Categories
Sports News

Russia shouldn’t be allowed to the olympics games says former russia doping agent

No Russian athletes should be allowed to take part in the postponed Tokyo Olympics next year, says former doping mastermind turned whistleblower Grigory Rodchenkov.

The architect of the country’s infamous state-sponsored doping scandal told BBC Sport the country had not changed despite being banned from all major sporting events for four years in December for manipulating laboratory data.

The World Anti-Doping Agency (Wada) has ruled that Russian athletes who prove they are clean will be able to compete in Japan under a neutral flag.

In his first broadcast interview since the decision, Rodchenkov, the former head of Moscow’s anti-doping laboratory, said: “It should be an absolute blanket ban without any excuses or admissions of athletes.
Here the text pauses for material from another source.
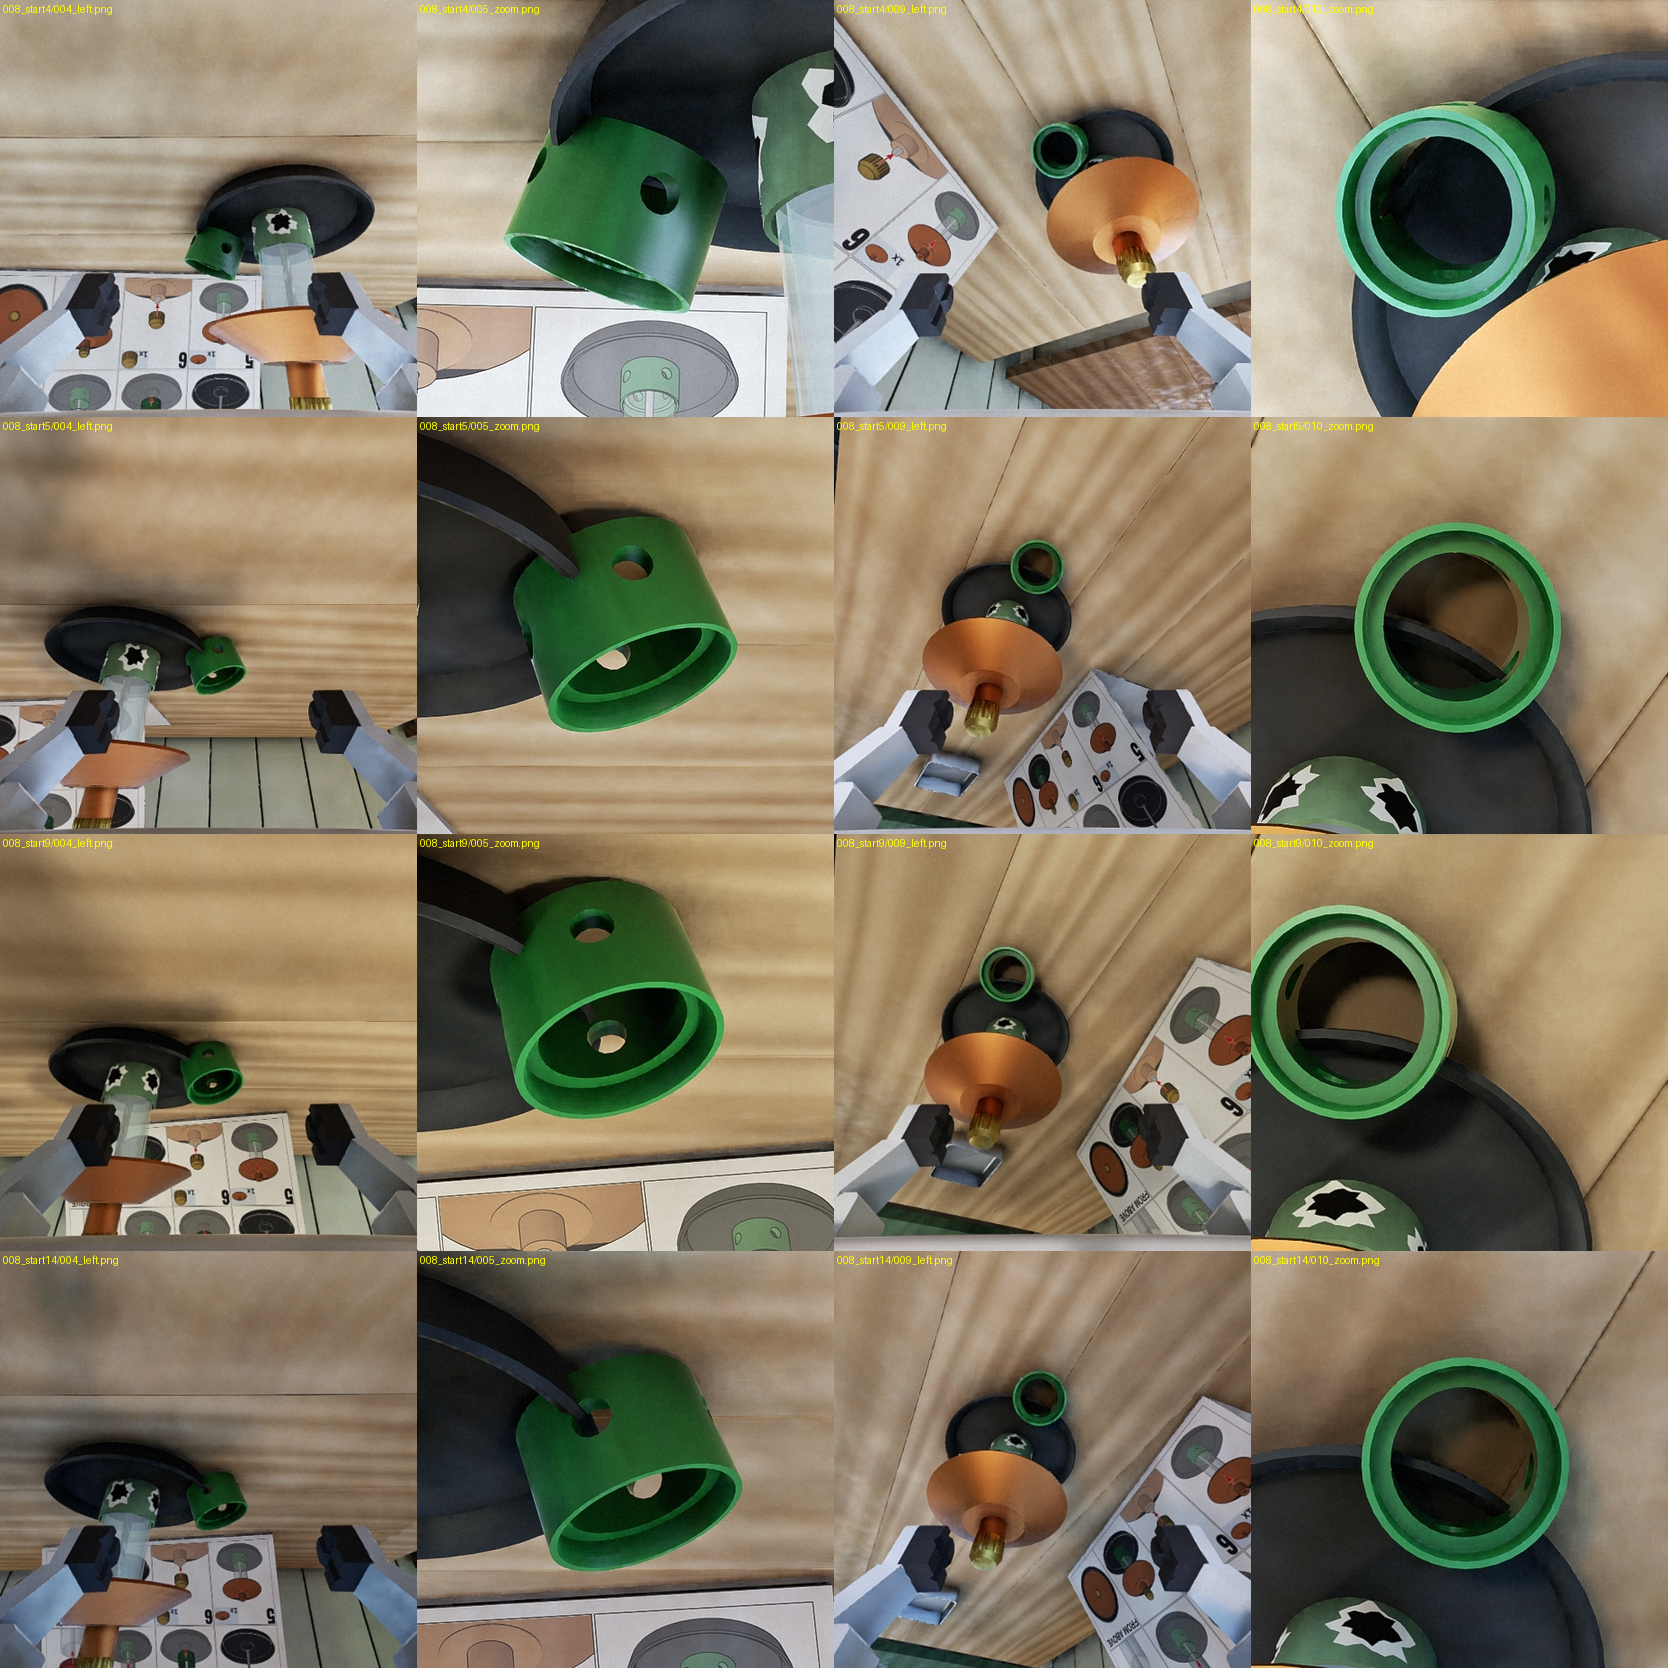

“The same personnel who were smuggling and swapping samples during Sochi [the 2014 Winter Games], they were falsifying all documentation.

“It was a progression in falsifying, day by day, of this data – an incredible fraud of unspeakable proportion. It shows the country learns absolutely nothing.”

Russia’s Anti-Doping Agency (Rusada) was declared non-compliant for doctoring laboratory data handed over to investigators last year.

It had to provide the information to Wada as a condition of its controversial reinstatement in 2018 after a three-year suspension for a cheating conspiracy across the “vast majority” of Olympic sports.

Russia has repeatedly denied the allegations, and claimed the unprecedented four-year sanction is excessive, unfair and politically motivated.

Its appeal against a punishment that rules it out of both the Tokyo Games and the 2022 football World Cup will be heard by the Court of Arbitration for Sport (CAS) in November.

Speaking via Zoom from an undisclosed location in the US where he has been in hiding for the past five years, and shrouded in a scarf, sunglasses and hat to keep his changed identity secret, Rodchenkov believes he is now “unrecognisable”, having also changed his behaviour and gestures.